Justice Anthony Kennedy offered yet another approach, proposing a Solomonic solution to Castanias: “Could the Board contact the parties and say, we will not grant review as to all of the challenges claimed, but if you reduce it to just claims 3 and 4, we will hear it? Could the Board do that?” Castanias happily embraced that solution, explaining that his client well might prefer to abandon the board’s process and proceed directly to litigation if it understood up front that the process would produce only a limited assessment of its claims. Kennedy offered the same suggestion to Jonathan Bond, who appeared on behalf of the government in defense of the board’s practice. As Kennedy put it, “why couldn’t the Board just say we decline to grant it unless you … eliminate this claim.” Kennedy seemed taken with this idea, pointing out that “then we can rule against you, and there’s no real problem, …  because the challengers might say … in that event, we’ll just go to the district court. We don’t want [a partial review].”

On the other side of the matter, Justice Samuel Alito and Chief Justice John Roberts repeatedly challenged Bond, arguing that the board’s practice cannot be reconciled with the clear command of Section 318. Alito derided Bond when Bond argued, as he had in his brief, that the reference to a claim “challenged by the petitioner” is ambiguous: “[Y]ou think that is a serious interpretation of this challenge — they challenged it in a discussion in their office. They challenged it in a discussion in a bar. It means challenged it in this proceeding. What else could it mean?”

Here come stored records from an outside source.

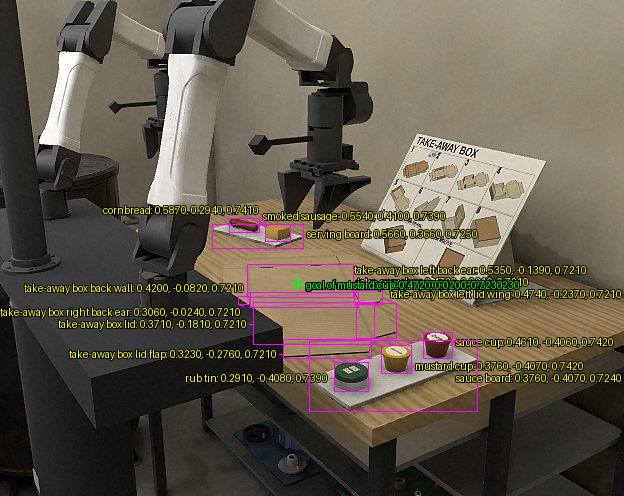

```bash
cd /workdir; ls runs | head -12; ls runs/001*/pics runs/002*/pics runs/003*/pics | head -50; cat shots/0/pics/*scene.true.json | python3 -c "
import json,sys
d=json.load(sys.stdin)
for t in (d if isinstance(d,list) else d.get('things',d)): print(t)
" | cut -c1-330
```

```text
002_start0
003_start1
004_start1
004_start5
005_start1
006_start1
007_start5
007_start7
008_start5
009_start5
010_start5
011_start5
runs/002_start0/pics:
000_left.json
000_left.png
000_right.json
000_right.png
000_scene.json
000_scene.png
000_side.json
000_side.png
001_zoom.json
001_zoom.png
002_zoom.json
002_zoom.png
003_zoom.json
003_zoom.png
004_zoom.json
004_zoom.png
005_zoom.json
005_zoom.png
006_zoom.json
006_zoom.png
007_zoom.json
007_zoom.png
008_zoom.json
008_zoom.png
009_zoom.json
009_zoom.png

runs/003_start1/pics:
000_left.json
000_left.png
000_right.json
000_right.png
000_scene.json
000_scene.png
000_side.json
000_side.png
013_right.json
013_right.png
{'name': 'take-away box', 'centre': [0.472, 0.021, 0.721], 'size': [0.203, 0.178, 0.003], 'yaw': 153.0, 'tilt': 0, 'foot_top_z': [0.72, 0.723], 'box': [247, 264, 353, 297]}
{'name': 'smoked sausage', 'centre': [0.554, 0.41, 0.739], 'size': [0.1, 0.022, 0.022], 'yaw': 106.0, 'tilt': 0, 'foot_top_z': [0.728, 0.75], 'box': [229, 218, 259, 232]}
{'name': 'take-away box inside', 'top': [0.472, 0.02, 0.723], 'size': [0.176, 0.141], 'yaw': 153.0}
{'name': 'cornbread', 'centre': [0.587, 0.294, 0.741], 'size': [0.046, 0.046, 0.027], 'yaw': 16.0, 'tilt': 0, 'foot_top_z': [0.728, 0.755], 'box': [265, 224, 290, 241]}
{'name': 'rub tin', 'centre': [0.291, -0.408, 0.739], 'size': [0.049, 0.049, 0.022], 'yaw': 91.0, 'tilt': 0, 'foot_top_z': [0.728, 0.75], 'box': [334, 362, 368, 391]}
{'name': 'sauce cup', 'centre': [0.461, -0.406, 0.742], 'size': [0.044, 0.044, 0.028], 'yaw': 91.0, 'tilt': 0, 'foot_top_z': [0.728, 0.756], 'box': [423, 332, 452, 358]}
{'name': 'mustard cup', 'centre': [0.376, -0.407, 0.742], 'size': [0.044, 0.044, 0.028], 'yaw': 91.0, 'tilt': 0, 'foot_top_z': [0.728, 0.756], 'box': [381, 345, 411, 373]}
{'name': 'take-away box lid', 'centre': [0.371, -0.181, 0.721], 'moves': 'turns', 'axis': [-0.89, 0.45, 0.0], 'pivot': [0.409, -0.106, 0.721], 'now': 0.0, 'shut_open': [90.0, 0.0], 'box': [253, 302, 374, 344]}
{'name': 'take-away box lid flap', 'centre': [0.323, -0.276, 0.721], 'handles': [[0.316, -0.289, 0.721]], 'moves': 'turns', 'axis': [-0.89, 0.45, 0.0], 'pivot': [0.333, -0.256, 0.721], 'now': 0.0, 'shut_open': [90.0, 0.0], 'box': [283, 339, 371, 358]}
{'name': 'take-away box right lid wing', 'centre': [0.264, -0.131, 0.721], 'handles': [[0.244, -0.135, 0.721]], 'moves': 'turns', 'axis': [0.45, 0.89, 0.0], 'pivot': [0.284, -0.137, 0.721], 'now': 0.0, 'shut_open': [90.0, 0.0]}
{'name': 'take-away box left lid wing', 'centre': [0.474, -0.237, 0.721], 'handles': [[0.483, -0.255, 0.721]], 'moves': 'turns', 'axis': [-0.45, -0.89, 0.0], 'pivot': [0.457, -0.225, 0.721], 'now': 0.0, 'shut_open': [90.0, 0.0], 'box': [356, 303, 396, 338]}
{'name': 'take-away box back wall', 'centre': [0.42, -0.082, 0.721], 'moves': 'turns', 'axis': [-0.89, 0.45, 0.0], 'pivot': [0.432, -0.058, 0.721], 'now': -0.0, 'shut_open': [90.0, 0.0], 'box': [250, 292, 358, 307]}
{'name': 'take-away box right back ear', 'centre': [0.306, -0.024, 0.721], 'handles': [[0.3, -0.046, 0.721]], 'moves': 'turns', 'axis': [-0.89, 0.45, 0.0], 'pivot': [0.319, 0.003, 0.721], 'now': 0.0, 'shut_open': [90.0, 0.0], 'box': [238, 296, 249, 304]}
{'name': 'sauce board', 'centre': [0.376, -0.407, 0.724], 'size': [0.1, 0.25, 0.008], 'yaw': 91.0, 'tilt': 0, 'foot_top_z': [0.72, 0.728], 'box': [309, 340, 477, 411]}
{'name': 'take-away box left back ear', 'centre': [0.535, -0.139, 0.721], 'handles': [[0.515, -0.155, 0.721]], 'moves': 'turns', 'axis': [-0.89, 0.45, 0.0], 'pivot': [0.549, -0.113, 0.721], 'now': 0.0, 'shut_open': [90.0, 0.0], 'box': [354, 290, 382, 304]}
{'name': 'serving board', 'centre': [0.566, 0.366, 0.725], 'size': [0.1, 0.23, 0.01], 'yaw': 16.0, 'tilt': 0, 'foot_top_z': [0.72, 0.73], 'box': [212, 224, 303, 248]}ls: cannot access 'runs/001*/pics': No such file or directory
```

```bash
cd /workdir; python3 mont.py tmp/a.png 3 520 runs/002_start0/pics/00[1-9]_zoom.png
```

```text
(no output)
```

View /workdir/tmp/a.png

Sotomayor intervened in Bond’s support, commenting that “there is one very telling sign that the ‘any patent claim challenged by the Petitioner’ has a different meaning, and that’s in 314 [the section that grants the Board discretion over instituting review], which says ‘claims challenged in the petition.’ If Congress intended claims challenged in the petition to be a part of 318, it could have used exactly the same words.” But Roberts seemed no more persuaded than Alito, commenting to Bond that his reading of the statute seemed “a fairly complicated and refined stretch of any claim challenged by the Petitioner.”

Justice Neil Gorsuch took yet another tack, suggesting that the statutory framework gives the board’s director a narrower authority than some of his colleagues had discerned: “I’d agree with you that you’[r]e given great disc[ret]ion on the standards for showing sufficient grounds to institute a review. I’m not sure, I guess you can help me on how that also includes the authority whether to grant review of this or that claim, the weeding out process.” As Gorsuch read the statute, “it might affect the reasonable likelihood inquiry and how the director is going to go about doing that, but … I guess it’s a little less clear to me how it also grants him authority or her authority to decide which claims to proceed with.”

Apparently wedded to the premise that the statute accords the director little or no discretion on the point at issue here, Gorsuch repeatedly offered the idea that Section 314 “cut[s] against the government … by suggesting that all the PTO needs to do is decide whether there is one claim that isn’t frivolous … that’s the sum total of its job under the plain terms. … [A]nd beyond that, it need not go further.” As he put it, “in 314 … all the PTO has to do is decide whether there is one non-frivolous claim. It’s a thumbs-up or a thumbs-down decision … that’s anticipated there, … not a claim-by-claim examination.”

The wide variety of views makes it foolhardy to suggest how the case will come out. The most I can say is that it seems most unlikely that the justices will find a consensus that can bridge the disparity between the apparently settled views of justices as much at odds as Sotomayor and Gorsuch seemed at the argument. I would expect a wait of several months followed by a divided decision. Ironically, this relatively slight question of statutory interpretation might end up being more contentious than the weightier constitutional issues considered earlier in the day in Oil States.